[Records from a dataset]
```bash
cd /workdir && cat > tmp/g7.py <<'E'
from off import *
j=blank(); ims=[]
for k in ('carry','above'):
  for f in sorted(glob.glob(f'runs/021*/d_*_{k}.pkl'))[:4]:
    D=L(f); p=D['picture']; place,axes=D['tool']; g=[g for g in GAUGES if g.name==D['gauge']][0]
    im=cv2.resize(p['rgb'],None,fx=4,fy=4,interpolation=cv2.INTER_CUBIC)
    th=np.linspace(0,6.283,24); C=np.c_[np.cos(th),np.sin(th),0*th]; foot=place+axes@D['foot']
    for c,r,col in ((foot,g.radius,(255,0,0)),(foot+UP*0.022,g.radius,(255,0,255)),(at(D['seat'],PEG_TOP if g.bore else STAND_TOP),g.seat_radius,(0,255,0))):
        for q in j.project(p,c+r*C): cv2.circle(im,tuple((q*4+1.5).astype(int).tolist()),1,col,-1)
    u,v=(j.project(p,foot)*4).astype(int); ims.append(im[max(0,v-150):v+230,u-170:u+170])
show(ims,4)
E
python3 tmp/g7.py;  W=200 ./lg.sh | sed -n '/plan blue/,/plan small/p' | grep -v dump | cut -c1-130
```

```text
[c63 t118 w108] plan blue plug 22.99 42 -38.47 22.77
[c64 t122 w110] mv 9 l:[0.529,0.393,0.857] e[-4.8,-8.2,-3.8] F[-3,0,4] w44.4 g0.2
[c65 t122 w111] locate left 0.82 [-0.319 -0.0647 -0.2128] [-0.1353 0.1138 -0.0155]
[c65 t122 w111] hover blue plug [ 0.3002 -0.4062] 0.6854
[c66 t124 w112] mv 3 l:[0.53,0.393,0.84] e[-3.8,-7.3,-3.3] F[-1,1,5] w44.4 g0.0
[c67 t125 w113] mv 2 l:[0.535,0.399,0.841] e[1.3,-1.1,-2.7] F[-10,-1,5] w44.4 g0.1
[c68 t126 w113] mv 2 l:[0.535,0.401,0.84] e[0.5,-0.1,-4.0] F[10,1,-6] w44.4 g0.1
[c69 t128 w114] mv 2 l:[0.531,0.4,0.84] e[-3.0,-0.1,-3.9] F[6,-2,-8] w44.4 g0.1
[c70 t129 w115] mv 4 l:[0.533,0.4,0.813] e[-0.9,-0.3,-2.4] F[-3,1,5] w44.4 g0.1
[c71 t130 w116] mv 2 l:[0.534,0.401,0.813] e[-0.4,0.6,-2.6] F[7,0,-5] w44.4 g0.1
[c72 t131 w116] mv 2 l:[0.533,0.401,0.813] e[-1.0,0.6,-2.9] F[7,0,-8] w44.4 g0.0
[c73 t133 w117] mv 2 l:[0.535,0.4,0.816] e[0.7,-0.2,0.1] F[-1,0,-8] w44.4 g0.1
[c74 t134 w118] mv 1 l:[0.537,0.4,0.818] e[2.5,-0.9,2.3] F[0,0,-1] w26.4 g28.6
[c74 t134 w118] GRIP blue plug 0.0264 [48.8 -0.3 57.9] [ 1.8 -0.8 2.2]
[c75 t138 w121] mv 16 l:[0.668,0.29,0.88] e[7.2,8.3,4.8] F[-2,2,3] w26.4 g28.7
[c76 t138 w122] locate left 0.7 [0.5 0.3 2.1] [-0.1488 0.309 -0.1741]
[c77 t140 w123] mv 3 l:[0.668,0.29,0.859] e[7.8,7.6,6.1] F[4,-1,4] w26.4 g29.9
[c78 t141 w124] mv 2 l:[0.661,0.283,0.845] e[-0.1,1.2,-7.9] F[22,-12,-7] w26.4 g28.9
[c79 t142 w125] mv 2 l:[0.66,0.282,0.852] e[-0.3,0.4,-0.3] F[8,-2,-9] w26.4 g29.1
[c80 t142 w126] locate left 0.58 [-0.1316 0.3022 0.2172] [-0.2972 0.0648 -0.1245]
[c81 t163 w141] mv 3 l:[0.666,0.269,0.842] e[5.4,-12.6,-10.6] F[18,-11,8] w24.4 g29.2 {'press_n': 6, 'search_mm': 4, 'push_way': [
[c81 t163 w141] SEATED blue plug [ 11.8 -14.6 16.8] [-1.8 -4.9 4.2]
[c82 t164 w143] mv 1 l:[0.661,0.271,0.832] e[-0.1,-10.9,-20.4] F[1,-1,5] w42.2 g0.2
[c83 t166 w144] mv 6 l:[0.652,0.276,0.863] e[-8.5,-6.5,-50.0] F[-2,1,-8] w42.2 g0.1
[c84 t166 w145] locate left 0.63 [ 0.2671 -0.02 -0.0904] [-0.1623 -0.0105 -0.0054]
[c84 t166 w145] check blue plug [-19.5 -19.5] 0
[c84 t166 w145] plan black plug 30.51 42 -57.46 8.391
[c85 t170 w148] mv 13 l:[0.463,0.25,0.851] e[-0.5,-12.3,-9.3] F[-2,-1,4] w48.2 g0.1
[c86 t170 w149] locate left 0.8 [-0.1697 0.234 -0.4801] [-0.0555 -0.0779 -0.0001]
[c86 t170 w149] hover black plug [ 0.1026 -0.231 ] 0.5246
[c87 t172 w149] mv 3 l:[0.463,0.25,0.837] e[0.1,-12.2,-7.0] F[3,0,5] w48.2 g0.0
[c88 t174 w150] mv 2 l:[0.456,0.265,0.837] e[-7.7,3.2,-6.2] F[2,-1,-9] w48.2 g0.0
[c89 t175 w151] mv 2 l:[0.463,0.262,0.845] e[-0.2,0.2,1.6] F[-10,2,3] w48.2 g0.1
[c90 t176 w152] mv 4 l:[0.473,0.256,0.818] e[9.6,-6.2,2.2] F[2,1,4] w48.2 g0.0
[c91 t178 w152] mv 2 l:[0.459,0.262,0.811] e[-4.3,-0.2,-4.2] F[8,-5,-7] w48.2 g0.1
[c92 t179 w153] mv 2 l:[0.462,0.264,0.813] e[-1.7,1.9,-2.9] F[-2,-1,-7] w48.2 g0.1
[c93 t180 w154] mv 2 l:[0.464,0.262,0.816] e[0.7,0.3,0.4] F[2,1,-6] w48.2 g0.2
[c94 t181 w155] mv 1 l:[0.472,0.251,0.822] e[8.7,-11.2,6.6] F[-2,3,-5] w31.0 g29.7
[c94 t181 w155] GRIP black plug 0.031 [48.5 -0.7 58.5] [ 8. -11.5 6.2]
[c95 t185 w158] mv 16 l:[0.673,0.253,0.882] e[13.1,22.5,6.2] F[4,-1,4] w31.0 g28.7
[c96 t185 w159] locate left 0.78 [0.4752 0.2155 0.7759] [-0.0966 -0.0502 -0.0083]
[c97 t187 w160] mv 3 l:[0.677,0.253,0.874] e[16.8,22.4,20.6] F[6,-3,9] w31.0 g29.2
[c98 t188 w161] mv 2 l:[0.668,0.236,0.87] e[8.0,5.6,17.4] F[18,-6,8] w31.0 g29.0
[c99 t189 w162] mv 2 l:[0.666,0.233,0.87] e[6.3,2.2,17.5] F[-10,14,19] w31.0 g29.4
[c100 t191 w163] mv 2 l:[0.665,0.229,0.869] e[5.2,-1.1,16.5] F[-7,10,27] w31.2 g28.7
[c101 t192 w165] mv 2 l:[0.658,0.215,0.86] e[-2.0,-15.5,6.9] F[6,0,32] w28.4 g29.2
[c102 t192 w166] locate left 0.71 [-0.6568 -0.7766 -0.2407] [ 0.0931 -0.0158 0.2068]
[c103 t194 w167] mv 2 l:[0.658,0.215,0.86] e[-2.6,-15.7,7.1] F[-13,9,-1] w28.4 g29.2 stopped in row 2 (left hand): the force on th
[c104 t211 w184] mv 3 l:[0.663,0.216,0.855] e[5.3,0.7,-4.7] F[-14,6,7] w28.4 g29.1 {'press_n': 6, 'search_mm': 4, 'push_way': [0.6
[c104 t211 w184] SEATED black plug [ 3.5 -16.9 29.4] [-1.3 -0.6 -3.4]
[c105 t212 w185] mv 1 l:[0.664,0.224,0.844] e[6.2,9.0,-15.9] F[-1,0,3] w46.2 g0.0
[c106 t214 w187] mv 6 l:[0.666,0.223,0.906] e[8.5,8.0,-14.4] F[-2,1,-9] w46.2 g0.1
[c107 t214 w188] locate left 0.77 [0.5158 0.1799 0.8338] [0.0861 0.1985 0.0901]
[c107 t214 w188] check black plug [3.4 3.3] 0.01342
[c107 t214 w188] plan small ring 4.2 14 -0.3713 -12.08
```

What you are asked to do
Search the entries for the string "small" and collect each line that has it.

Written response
python3 tmp/g7.py;  W=200 ./lg.sh | sed -n '/plan blue/,/plan small/p' | grep -v dump | cut -c1-130
[c107 t214 w188] plan small ring 4.2 14 -0.3713 -12.08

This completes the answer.